Quando se fala em "ocupação" israelense, significa mesmo deslegitimar o Estado de Israel, pois se, a chamada Margem Ocidental e Gaza, são territórios ocupados, implicitamente todo o Estado de Israel é território ocupado, pois deixa de fazer sentido tratar-se de território do antigo Estado Judeu (que incluía a Jordânia), que na verdade, foi ocupado pelos árabes, por sucessivas invasões guerreiras. Mentiras repetidas.
Ainda sobre as palavras do nosso Presidente na Síria, a respeito da ocupação israelense, inclusive do Golan reivindicado pela Síria, alguns órgãos da imprensa fizeram notar que a Síria é ocupante de território do Líbano, onde o Presidente Luis Inácio Lula da Silva também esteve. O que ninguém fala, quanto ao Golan, e é preciso gritar bem alto, como disse o premiado escritor israelense e expoente da esquerda, Amos Oz, tratar-se de uma injustiça que clama aos céus, que se exija que a Lei Internacional seja aplicada a Israel, mas não à Síria, que ocupou o Golan na Guerra de 1948. Por que a Lei Internacional deve valer para Israel e não para a Síria? Que se retorne à fronteira de 1923, quando foi criado o atual Estado sírio, conclui Amos Oz.

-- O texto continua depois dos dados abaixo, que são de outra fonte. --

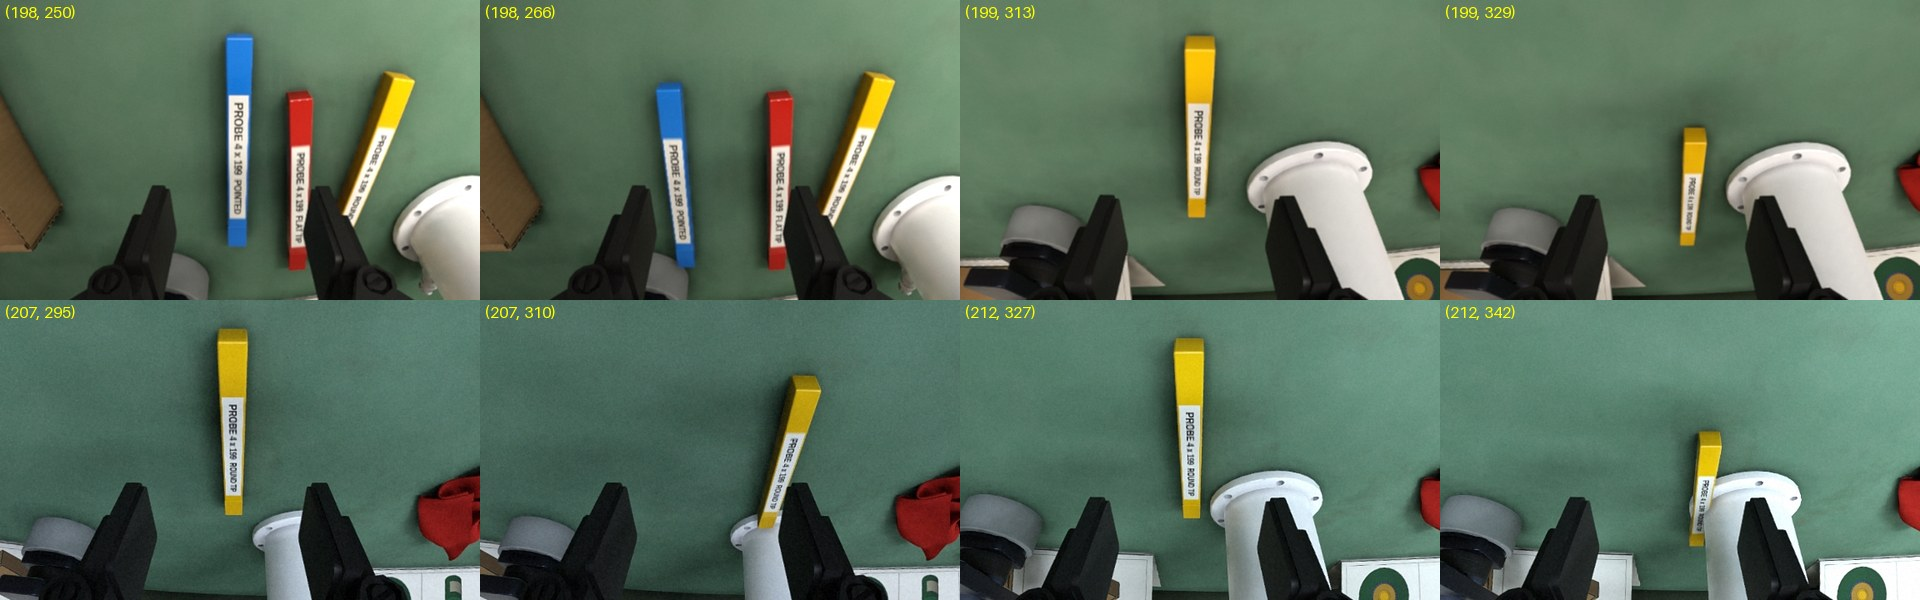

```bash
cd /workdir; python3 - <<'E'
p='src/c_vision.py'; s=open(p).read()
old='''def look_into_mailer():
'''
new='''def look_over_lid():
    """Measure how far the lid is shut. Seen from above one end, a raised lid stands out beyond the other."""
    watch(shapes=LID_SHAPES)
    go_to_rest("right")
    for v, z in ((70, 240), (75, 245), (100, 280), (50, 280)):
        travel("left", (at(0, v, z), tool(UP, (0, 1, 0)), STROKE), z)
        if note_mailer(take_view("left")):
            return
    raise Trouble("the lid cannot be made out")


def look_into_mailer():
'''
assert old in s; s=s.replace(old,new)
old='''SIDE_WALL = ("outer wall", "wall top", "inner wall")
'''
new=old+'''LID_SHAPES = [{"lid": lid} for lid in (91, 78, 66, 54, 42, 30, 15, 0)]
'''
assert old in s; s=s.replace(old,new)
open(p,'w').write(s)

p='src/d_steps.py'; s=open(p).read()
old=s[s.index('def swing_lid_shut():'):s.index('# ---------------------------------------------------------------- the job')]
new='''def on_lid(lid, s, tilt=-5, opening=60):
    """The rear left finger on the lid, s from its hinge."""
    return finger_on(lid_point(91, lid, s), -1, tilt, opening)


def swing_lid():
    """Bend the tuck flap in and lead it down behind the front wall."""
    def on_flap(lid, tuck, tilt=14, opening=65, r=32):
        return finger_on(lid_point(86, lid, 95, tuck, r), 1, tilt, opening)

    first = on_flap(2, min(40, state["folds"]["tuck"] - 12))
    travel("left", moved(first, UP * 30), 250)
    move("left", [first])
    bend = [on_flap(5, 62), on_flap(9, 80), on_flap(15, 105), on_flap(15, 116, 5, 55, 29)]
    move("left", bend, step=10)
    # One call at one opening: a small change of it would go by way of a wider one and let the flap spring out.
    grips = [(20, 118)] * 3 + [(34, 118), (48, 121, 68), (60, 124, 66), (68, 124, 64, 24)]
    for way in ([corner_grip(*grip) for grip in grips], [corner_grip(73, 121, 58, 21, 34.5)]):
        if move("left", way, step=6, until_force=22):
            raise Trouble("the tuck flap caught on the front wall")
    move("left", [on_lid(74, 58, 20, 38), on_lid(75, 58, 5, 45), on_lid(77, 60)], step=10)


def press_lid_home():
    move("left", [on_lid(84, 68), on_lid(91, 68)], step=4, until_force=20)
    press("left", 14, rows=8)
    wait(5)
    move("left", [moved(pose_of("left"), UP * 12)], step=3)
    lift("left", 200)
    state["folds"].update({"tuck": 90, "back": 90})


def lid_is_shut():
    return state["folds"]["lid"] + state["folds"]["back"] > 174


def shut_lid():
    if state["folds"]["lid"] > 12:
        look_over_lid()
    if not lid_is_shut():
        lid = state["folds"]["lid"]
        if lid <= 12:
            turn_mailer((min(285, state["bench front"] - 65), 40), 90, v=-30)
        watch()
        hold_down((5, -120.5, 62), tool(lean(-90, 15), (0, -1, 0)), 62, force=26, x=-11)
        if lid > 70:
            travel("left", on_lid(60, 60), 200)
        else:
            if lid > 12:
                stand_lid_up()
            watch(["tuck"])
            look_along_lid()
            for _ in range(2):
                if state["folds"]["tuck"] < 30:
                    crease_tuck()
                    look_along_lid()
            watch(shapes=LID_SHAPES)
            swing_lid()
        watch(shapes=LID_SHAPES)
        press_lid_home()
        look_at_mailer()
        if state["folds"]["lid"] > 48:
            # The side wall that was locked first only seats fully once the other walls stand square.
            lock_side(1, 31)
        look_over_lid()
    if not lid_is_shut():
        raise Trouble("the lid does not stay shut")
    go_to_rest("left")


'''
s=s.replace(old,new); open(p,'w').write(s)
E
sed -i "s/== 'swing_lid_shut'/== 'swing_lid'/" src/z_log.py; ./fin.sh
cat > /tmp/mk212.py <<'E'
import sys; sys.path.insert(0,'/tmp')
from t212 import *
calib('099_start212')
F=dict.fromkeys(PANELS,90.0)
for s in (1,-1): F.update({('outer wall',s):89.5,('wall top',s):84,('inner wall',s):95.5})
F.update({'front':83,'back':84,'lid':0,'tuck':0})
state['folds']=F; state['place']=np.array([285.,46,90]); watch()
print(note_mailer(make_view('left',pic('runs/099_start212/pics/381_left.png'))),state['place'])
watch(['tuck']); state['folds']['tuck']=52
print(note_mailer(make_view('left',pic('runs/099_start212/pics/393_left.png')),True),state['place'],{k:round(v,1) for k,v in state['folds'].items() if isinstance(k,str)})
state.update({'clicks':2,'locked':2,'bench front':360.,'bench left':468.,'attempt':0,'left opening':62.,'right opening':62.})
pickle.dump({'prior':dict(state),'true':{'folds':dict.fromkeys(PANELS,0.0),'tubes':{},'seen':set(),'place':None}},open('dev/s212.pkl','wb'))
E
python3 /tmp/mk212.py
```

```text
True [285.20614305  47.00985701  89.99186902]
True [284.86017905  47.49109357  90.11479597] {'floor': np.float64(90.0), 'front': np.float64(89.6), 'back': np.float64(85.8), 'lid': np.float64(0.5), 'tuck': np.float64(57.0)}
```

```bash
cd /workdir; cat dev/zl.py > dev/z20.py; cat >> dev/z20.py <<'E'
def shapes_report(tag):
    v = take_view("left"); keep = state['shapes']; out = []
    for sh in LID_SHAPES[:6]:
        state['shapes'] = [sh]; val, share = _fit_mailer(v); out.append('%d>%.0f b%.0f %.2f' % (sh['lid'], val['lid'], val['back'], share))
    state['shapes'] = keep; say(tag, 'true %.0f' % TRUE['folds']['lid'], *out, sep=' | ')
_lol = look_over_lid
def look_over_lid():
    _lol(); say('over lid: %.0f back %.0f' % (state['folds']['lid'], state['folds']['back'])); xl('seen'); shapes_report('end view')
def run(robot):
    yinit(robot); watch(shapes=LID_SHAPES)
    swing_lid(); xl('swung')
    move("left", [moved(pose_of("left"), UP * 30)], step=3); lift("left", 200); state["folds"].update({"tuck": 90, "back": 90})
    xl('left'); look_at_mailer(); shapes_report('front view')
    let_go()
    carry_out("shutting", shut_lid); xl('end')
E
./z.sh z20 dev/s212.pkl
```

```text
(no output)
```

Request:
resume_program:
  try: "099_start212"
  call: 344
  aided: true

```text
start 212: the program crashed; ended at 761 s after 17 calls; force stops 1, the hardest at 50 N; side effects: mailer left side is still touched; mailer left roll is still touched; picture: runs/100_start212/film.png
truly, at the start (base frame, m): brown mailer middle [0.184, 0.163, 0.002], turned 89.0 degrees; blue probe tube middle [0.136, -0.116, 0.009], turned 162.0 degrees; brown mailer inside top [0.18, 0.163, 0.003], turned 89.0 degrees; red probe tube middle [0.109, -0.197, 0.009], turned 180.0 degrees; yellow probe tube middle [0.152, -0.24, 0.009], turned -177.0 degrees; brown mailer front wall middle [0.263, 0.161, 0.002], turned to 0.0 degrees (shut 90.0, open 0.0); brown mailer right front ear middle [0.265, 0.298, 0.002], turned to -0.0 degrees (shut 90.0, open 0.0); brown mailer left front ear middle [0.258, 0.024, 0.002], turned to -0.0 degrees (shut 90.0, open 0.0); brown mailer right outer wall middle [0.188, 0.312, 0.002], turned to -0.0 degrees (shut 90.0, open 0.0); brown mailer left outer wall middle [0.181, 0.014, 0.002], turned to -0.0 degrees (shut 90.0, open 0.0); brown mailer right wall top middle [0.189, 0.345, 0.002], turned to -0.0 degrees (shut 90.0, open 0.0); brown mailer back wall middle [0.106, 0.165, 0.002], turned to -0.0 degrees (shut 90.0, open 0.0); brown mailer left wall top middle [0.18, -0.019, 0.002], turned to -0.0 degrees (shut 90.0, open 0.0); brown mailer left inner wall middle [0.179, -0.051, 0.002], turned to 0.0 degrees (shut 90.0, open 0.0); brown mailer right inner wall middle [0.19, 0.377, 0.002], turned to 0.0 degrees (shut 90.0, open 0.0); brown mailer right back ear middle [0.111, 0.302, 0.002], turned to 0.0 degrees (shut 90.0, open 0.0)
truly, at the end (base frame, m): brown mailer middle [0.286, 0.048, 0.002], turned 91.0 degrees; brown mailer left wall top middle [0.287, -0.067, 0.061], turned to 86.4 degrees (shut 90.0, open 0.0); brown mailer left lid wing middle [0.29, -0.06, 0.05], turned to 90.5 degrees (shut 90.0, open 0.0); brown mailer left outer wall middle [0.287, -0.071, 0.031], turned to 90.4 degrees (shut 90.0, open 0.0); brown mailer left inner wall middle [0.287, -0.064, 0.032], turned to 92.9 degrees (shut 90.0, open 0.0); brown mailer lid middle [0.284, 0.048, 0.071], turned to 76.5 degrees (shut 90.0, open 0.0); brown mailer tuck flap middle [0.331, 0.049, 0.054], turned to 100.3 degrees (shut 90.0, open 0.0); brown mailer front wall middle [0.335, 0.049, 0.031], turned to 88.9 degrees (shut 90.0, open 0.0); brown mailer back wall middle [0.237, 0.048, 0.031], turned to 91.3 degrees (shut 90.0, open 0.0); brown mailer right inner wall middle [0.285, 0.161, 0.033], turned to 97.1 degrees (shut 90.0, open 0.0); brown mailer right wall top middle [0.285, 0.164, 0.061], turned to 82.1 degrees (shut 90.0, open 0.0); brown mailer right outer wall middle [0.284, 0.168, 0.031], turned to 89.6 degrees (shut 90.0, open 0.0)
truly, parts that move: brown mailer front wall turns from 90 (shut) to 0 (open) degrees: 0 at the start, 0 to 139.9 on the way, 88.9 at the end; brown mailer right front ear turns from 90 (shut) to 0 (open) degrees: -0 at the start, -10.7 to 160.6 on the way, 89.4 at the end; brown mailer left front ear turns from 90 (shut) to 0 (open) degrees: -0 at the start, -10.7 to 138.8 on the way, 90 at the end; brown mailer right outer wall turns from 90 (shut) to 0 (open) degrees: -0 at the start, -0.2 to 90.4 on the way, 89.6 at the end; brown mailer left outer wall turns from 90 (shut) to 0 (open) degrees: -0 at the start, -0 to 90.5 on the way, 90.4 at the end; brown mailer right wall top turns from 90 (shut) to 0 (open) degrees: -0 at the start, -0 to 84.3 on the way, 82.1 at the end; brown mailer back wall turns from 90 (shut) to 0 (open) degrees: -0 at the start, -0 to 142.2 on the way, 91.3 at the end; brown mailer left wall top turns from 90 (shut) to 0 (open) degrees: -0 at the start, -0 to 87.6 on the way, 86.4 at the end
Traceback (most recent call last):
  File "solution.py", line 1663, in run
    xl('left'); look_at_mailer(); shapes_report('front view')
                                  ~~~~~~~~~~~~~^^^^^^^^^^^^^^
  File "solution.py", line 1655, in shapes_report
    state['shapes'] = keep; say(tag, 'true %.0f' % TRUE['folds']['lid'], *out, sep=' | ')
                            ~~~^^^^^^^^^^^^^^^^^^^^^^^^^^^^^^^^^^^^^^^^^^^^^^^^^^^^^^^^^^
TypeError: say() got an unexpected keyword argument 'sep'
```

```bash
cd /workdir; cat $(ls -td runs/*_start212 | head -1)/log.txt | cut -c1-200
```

Enfim, conforme já se falou, o relatório sobre o anti-semitismo europeu, preparado por sociólogo e historiador alemães para a União Européia, e que fora arquivado, foi finalmente divulgado, ante os protestos, motivando um artigo, ainda no jornal da esquerda israelense, Ha'aretz, intitulado "Onde a Esquerda e a Direita se Encontram", pois, conforme o referido relatório, o anti-semitismo é provocado por grupos da direita, grupos islâmicos, grupos pró-palestinos, políticos de várias tendências e grupos e intelectuais de esquerda, emitindo declarações anti-semitas ao tratarem de racismo, anti-globalização e o conflito árabe-israelense. Devemos ter presentes as declarações do escritor português e Prêmio Nobel, José Saramago, quando aqui esteve.
Essa propaganda anti-semita se espalhando, o objetivo de deslegitimar Israel e o encontro da direita e da esquerda na mesma finalidade anti-semita são motivos de alerta que não podemos deixar passar calados. Gritemos contra todos os anti-semitas.